Himmel un Ärd Tour“ nach Köln

Mit 20 Personen ging die diesjährige Tour des Heimatvereins von Korschenbroich nach Köln. Treffpunkt und Begrüßung im Kulturbahnhof mit dem obligatorischen Schnäpschen. Um 9.30 Abfahrt Korschenbroich und Ankunft Köln Deutz 10.53. Weiter mit der U-Bahn Lindenthal-Melaten. Es begann die  2-std. Führung über den Melatenfriedhof. Wir besuchten Prominentenbegräbnisstätten, Millionärsallee, auf einem der sicher schönsten Parkanlagen-Friedhöfe der Welt. Eine Vielfalt von Pflanzen und Tieren zwischen Gräbern und Denkmälern bestimmen das Bild. Willi Ostermann, Jupp Schmitz, Familie Millowitsch und Farina (einer der ihren erfand das „Eau Cologne“), der Schriftsteller Heinz Günter Konsalik, Außenminister Guido Westerwelle, Schauspieler Dirk Bach sowie  der Gründer des „Henesschen“ Theaters ruhen hier. Grabsteine erzählen Geschichten und Zeugen einer längst vergangenen Welt. Der Besuch war schon sehr beeindruckend. Im Anschluss ging es mit der Straßenbahn
30 Minuten durch Köln. In der „Früh-Brauerei“ waren zum Mittagessen die Tische für uns reserviert. Seit der Gründung der Gaststätte mit hauseigener Brauerei im Jahre 1904 hat das Brauhaus Früh am Dom seinen festen Platz.
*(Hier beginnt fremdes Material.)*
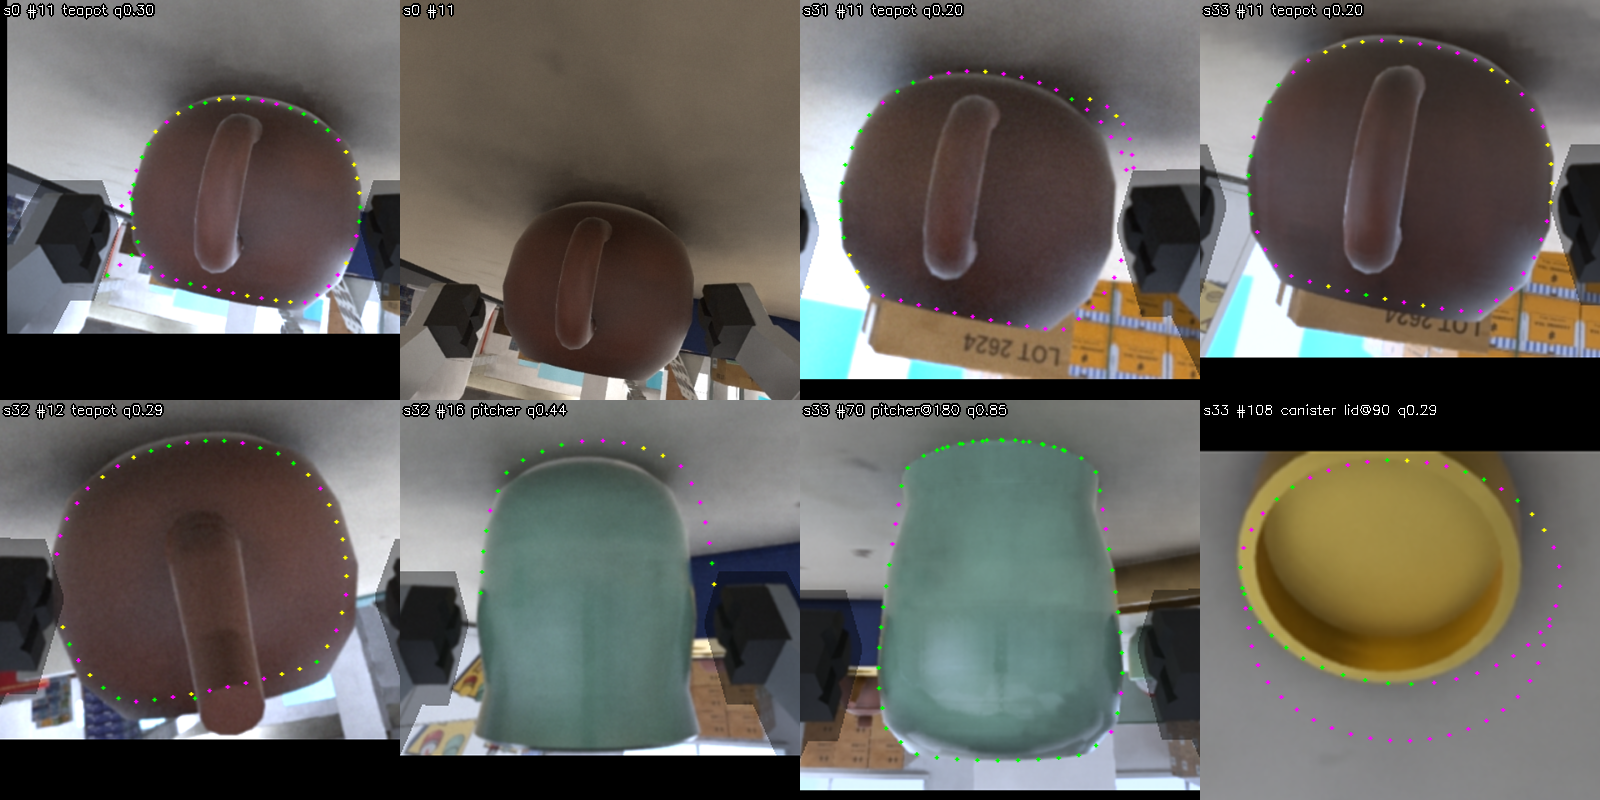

Nach dem Mittagessen stand die Besichtigung des WDR auf dem Plan, mit einer Einführung zur Thematik und Rundgang durch die Produktionsräume von Funk und Fernsehen. Der WDR ist eine Anstalt des öffentlichen Rechts, mit Sitz in Köln, die Hörfunk und Fernsehen und die damit verbundene Aktivitäten betreibt. Der WDR ist Mitglied der ARD und deren größte Sendeanstalt, sowie gemessen an der Anzahl der Beschäftigten nach der BBC der zweitgrößte Sender Europas. Durch viele Gänge gelangte man in die verschiedenen Studios wo die Formate wie die Sendung mit der Maus, das Morgenmagazin, Monitor, die Sportschau oder Soaps und vieles mehr gesendet werden. Beeindruckend, wie die Studios immer wieder neu für die einzelnen Sendungen hergerichtet werden. Alles findet in Kleinformaten statt, was im Fernsehen groß und weitläufig erscheint und es ist schon toll mit welchen Tricks gearbeitet wird. Mit diesem Wissen werden wir uns manche Sendung sicherlich anders anschauen. Kameras und Beleuchtung irre, man kann das nicht beschreiben. Wir waren alle gebannt von der Technik. Ein Grund warum Hörfunk eine Rolle spielt: es gibt viele Sehbehinderte und diesem Klientel werden hiermit Funk und Film ermöglicht. Für die Schauspieler, welche die Hörspiele sprechen, eine große Herausforderung. Nach der Besichtigung war es auch schon wieder Zeit Richtung HBF zu gehen und die Heimreise anzutreten. Pünktlich gegen 19.00 sind wir alle wieder wohlbehalten in Korschenbroich angekommen. Danke lieber Reiner, es war wieder ein wunderschöner erlebnisreicher Tag in Köln. Wir freuen uns auf die nächster Tour.